The Düsseldorf's cartwheeler (Radschläger in German) is the oldest tradition of Düsseldorf and became one of their famous landmarks. This tradition was honoured in 1954 by the erection of a fountain, called Cartwheeler's Fountain, in Düsseldorf's Burgplatz.[1]
Origin of the legend and history
The origin of the custom cannot be pinned down to a single historic event, but several stories have appeared around it.
The best known version is the battle of Worringen. Adolf VIII, Count of Berg, defeated the Archbishop of Cologne in this battle in 1288. As a result of the victory, Düsseldorf received city rights. According to the story, the custom stems from the population and especially the children running for joy and making cartwheels on the streets .
Another narrative style is about a wedding procession, in which the wedding carriage's wheel broke. To ward off the impending disaster, a boy jumped into a coach, and held the wheel. Whether the wedding was that of Jan Wellem and Anna Maria Luisa de' Medici or to the wedding of the Margravine Jakobea of Baden with Johann Wilhelm of Jülich-Cleves-Berg, is controversial. A further modification takes on these second wedding. The bride is supposed to have been very unhappy with her marriage, but the cartwheelers and their coach's skills would have made her laugh.
Late 19th century and early 20th century, many travelers came to the city for major exhibitions -the forerunners of today's fairs.
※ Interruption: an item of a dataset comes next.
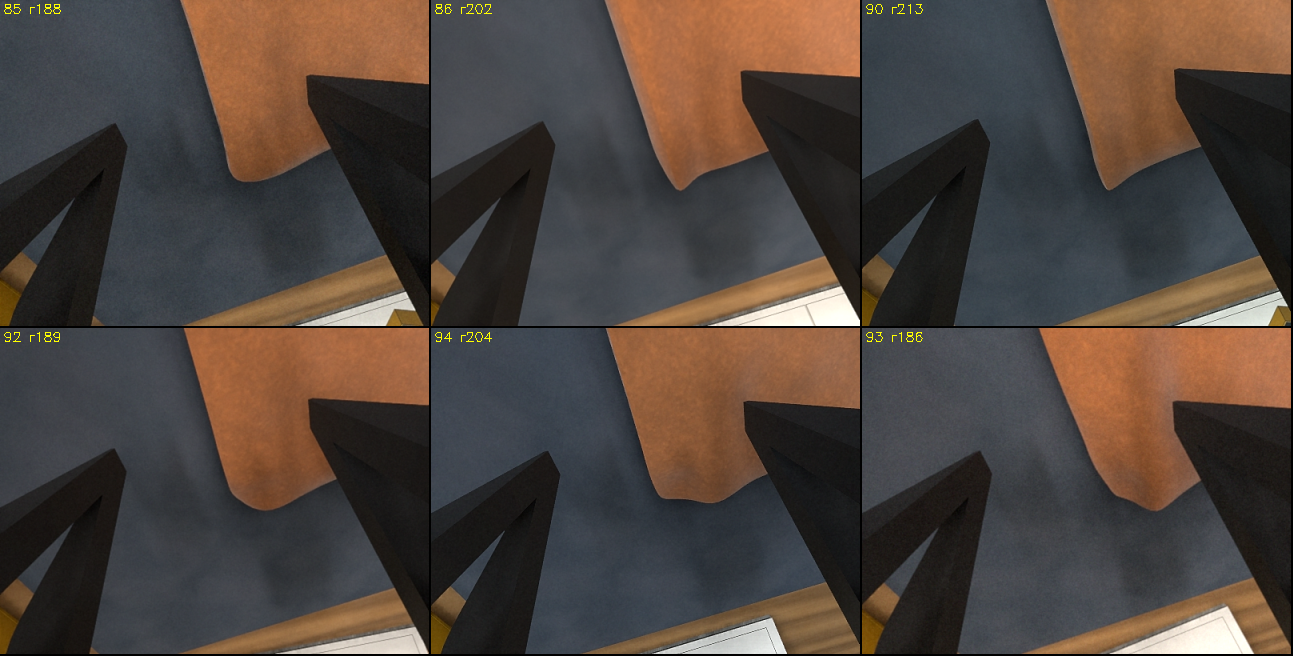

The children discovered that cartwheels was a lucrative source of income, as the incoming bourgeois paid them up to a penny for what they thought was a "local and patriotic" symbol.
In 1945, after the war-evacuated Jan-Wellem monument was brought back to the city, not only torches and fanfare accompanied it, but also cartwheeling boys.
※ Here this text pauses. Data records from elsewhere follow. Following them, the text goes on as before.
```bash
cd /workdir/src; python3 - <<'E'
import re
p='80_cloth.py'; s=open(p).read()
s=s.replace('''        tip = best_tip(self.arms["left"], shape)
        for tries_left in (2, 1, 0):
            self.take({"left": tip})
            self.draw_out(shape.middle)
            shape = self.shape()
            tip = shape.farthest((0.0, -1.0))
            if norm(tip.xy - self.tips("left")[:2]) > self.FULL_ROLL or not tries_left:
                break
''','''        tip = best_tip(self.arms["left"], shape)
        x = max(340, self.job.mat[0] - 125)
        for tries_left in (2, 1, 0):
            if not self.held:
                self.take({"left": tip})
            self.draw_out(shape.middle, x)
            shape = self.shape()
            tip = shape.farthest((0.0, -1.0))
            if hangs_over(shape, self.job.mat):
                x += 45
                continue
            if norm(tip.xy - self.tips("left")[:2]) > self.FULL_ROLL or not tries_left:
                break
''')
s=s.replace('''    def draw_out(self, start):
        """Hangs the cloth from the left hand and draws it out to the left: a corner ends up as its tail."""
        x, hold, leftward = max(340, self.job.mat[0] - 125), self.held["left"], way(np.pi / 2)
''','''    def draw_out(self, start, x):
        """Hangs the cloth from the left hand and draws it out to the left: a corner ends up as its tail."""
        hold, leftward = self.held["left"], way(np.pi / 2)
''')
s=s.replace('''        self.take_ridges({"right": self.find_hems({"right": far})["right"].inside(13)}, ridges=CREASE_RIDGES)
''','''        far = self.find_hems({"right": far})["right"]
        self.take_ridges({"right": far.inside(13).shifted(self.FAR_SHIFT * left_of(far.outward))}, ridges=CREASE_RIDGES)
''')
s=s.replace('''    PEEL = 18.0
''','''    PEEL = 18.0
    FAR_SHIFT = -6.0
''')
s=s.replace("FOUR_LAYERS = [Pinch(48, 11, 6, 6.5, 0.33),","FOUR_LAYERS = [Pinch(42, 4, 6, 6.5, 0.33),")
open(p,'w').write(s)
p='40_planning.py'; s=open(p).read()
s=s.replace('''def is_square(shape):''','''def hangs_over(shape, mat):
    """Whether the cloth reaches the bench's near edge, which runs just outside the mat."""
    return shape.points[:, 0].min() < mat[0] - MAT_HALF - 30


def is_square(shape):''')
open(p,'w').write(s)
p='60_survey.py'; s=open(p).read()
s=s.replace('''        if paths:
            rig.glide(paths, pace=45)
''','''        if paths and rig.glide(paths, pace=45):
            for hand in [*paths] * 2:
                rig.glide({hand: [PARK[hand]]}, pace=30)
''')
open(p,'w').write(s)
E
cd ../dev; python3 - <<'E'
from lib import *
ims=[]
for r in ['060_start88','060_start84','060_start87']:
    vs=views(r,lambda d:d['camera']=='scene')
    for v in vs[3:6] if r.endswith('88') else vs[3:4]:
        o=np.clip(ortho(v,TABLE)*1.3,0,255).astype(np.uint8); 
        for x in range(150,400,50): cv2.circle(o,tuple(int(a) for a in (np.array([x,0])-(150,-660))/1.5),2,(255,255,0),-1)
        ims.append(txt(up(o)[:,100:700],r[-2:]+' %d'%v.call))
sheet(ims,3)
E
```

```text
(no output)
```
Cartwheels in Düsseldorf's cityscape
Cartwheelers are found in several fountains in the city. The best known is Radschlägerbrunnen (Cartwheeler Fountain) in the Burgplatz, created in 1954 by Alfred Zschorsch, with Hans Müller-Schlösser's inscription "Radschläger wolle mer blieve, wie jeck et de Minschen och drieve" ("We want to keep being cartwheelers, no matter how crazy the world might be").[1]
Friedrich Becker's Design from the late 1950s is the best known. His "Radschläger cube" from 1995 is now on Klosterstrasse in Düsseldorf.
In 2022, a sculpture based on his design was erected at the Düsseldorf University of Applied Sciences (HSD).
The tradition is notably kept alive by the Alde Düsseldorf civil society of 1920, who conducted the first cartwheeler competition on 17 October 1937. Since 1971, it was held annually by boys and girls in June on the Königsallee, and since 2006 on the Rheinwerft below the old town and has become an integral part in the Düsseldorf event program. More than 500 boys and girls participate each year.
In 2001, the project Radschläger-Kunst (Cartwheeler-Art) started, consisting in the creation of over 100 cartwheeler sculptures by professional and amateur artists. The sculptures, which used Saint Lambertus Church door knockers as a starting model, are two meters high and wide and have a depth of 30 centimeters. They were distributed in the urban area and only a part was purchased at the end of the year from private individuals or companies.